6. Arcade Fire – Ready to Start

It has the intensity of a Montreal train roaring through your core. Arcade Fire have yet to make an album unequal to greatness, yet haven’t collected the praise they deserve until their latest album, “The Suburbs.” When it comes to multiple Grammys, Brit Awards and Juno’s, the Fire are announcing that they are ready to start collecting.

5. The Watchmen – All Uncovered

“All Uncovered” is Canadian grunge at its finest. It has a chorus that everyone wants to sing, but it’s so perfectly arranged, that you opt for silence for fear of butchering a highlight of the Watchmen’s career.

4. The Tragically Hip – Ahead by Century

It’s more of an analysis of youth rather than the spirit of being Canadian, yet it seems to describe a day in the sun for a typical Ontario child anyway.

3. Trooper- Here for a Good Time

Very few countries know how to party like Canadians, and Trooper celebrates this excessive beer-crushing by providing a soundtrack for drunkards across the nation. This song is over 20 years old, yet remains a summer-time staple for patios open from May to September.

 2. Tom Cochrane – Boy Inside the Man

Cochrane’s timeline of manhood remains an accurate description of the evolving male nucleus to this day. His analysis is accurate to the point that it feels as though he hasn’t been writing music all these years, but instead observing the behaviour and decisions that mark a man as he makes the transition from naive boy, to wise ol’ man.

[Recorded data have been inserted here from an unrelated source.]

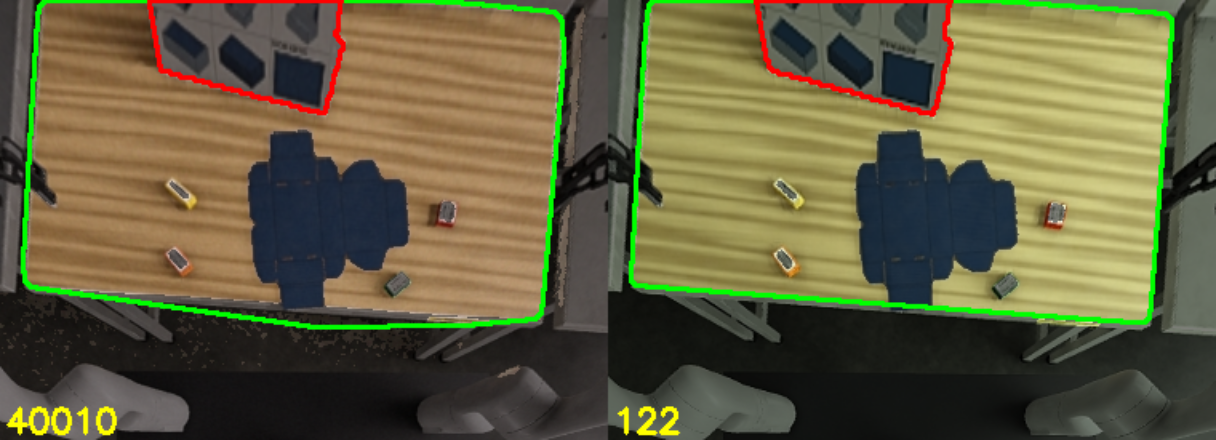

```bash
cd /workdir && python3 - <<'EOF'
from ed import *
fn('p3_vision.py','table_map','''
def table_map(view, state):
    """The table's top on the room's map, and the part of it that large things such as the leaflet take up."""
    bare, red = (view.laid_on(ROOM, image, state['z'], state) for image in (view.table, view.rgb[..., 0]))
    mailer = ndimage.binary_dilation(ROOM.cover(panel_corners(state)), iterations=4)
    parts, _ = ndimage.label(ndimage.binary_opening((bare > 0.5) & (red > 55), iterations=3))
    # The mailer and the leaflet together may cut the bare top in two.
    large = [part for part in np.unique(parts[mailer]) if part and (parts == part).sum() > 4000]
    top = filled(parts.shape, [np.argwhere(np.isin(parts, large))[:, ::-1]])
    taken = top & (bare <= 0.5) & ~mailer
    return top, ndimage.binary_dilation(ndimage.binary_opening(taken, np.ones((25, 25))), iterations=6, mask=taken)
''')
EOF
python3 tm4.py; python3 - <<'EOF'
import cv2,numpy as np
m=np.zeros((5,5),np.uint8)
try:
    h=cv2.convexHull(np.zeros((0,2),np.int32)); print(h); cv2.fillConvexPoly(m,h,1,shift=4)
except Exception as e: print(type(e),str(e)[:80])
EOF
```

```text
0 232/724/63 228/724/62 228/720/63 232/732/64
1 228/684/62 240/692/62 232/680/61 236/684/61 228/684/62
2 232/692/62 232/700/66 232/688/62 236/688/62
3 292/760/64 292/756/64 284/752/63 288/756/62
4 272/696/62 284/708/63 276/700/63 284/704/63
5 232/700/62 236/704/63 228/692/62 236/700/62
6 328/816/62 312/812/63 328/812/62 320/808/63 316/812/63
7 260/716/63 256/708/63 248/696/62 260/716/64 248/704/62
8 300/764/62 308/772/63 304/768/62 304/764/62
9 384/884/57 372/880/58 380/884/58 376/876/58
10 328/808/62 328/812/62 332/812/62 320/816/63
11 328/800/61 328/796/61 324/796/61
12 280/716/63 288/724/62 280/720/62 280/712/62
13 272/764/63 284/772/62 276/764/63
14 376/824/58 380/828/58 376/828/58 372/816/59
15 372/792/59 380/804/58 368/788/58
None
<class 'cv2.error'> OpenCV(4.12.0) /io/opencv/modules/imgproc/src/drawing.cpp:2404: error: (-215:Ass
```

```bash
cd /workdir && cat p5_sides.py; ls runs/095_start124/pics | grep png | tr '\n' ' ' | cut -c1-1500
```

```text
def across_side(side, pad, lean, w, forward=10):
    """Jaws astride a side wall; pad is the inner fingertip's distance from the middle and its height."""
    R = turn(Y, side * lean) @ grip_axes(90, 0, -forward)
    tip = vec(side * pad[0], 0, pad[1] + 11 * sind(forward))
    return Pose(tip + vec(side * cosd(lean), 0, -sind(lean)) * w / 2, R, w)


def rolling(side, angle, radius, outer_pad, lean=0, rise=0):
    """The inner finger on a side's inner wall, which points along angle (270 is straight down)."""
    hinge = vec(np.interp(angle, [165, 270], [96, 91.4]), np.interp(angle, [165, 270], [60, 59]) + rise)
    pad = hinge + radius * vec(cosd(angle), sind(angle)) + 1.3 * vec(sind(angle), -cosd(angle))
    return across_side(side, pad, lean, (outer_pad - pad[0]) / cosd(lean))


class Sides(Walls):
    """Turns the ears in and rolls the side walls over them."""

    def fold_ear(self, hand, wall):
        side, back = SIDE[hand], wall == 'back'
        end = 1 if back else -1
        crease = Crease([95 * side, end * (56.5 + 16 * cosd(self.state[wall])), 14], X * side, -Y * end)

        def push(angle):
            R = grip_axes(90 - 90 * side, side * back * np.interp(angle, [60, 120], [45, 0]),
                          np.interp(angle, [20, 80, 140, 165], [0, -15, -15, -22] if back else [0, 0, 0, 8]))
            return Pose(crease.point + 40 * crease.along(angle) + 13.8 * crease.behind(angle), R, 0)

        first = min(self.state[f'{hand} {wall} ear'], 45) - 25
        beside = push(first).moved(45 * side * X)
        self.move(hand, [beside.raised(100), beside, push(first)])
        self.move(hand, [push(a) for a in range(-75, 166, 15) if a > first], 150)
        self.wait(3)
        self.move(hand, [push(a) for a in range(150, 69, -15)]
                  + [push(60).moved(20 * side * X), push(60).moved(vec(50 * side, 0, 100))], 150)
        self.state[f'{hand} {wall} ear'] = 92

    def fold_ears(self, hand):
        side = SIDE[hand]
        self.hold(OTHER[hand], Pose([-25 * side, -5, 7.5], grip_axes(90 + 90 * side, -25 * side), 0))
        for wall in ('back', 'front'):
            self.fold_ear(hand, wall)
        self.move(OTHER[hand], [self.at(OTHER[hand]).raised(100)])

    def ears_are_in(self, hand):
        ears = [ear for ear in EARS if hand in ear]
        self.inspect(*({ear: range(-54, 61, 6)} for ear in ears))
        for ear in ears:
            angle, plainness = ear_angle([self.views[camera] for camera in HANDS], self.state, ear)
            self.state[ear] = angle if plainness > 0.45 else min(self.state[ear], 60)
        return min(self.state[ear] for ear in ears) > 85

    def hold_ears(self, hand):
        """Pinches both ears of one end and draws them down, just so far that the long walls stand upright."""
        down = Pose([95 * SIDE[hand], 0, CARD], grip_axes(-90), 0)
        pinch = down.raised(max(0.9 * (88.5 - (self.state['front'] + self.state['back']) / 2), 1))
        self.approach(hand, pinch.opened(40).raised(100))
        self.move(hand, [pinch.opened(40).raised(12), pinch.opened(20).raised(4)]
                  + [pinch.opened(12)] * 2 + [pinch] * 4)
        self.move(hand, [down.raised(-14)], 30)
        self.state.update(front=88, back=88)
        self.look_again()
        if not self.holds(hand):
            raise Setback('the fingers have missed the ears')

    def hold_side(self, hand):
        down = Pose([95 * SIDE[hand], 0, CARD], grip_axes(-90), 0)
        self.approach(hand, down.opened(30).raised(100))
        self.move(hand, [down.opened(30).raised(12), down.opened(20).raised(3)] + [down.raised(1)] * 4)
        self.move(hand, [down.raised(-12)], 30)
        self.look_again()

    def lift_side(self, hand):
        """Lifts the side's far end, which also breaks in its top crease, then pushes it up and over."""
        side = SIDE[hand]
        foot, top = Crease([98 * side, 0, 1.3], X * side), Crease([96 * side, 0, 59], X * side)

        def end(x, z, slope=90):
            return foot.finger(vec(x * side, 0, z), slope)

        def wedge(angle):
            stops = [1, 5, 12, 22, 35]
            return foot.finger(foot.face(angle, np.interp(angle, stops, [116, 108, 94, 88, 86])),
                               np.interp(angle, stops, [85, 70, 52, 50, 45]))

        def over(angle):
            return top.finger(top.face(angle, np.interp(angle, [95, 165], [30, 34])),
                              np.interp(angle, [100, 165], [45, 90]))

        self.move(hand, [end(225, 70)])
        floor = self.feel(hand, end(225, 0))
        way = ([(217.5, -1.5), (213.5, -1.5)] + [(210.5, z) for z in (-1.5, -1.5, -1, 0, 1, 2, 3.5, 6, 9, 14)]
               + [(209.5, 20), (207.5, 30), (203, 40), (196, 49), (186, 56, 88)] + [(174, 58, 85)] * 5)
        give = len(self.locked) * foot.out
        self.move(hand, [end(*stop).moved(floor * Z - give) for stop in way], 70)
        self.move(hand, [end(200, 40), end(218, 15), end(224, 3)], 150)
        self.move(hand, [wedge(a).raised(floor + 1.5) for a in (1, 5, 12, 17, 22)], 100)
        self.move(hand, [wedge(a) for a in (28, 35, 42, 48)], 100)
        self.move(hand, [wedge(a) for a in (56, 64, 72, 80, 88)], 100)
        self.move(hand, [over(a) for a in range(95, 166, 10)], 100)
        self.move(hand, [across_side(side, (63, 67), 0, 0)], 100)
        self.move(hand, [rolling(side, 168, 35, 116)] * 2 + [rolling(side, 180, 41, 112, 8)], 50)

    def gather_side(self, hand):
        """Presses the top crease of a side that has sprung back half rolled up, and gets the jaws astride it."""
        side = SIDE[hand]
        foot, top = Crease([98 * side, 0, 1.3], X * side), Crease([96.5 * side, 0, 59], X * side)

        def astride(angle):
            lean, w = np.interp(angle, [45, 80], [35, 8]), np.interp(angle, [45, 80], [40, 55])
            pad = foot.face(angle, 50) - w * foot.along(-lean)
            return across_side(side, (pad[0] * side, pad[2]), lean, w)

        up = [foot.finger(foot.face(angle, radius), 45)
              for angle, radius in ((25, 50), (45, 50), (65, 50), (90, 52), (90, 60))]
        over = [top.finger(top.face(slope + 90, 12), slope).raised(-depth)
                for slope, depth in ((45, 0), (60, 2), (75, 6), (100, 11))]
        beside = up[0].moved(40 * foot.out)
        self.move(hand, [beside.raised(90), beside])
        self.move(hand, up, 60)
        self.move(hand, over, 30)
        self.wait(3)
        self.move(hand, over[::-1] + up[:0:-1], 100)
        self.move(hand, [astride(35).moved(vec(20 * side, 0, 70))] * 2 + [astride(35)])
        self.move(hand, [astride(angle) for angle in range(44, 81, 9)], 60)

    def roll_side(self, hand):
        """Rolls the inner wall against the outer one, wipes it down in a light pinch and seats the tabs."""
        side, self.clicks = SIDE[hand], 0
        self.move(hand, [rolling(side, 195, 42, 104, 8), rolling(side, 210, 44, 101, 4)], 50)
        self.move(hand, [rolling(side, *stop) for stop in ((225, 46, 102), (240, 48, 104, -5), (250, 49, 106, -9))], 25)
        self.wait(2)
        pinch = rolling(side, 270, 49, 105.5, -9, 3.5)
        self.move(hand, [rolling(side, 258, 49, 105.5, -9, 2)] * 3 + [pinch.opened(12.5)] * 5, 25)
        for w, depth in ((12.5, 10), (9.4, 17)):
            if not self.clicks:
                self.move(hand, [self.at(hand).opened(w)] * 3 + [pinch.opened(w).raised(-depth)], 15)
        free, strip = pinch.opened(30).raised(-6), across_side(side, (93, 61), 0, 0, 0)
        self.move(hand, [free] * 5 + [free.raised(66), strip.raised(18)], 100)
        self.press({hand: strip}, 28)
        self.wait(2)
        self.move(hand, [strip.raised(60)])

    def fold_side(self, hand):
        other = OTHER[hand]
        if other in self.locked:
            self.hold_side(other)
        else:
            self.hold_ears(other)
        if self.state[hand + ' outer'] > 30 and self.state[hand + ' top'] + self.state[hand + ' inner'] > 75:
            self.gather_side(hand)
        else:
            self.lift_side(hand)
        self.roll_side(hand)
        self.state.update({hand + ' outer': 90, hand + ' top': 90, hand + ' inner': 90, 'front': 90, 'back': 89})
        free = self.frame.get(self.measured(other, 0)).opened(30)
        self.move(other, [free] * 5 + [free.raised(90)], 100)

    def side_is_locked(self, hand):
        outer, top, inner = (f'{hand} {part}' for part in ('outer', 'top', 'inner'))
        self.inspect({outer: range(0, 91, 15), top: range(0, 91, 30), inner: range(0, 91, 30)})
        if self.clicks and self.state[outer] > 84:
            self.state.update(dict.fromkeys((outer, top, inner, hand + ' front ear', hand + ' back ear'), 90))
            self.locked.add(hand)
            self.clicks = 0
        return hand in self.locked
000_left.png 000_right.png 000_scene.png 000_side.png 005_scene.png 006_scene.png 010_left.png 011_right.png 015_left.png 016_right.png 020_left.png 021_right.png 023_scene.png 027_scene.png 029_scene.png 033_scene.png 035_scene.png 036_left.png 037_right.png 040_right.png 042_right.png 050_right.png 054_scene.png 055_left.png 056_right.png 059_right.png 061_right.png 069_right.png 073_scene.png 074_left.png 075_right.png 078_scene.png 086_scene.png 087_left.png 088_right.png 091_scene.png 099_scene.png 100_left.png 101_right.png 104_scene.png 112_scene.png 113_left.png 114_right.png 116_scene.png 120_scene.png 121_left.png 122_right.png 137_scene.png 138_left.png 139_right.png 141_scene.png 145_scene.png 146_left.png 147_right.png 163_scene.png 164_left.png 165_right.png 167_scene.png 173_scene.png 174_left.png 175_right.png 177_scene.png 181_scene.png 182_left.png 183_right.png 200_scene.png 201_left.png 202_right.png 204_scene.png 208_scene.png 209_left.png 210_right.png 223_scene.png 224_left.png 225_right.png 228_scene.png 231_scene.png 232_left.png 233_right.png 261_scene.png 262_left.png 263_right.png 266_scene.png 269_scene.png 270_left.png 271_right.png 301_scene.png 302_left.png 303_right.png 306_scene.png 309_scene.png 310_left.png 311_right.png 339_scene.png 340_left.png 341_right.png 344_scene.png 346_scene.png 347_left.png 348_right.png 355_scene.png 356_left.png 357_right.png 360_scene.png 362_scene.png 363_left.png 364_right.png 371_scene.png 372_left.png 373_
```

 1. Neil Young – Heart of Gold

He went from being an awkward, young man with a gift to becoming the undisputed Godfather of rock n’ roll in this expansive nation. Young’s greatest hits could easily fill this list and it could still count as a respectable compilation, but I’ve restrained each artist to only one entry. Mining is an arduous duty, but Young converts this dirty occupation into a beautiful metaphor. Young sounds willing to work forever, if only he can be promised that his hammer will eventually strike a shiny, but rare heart of gold.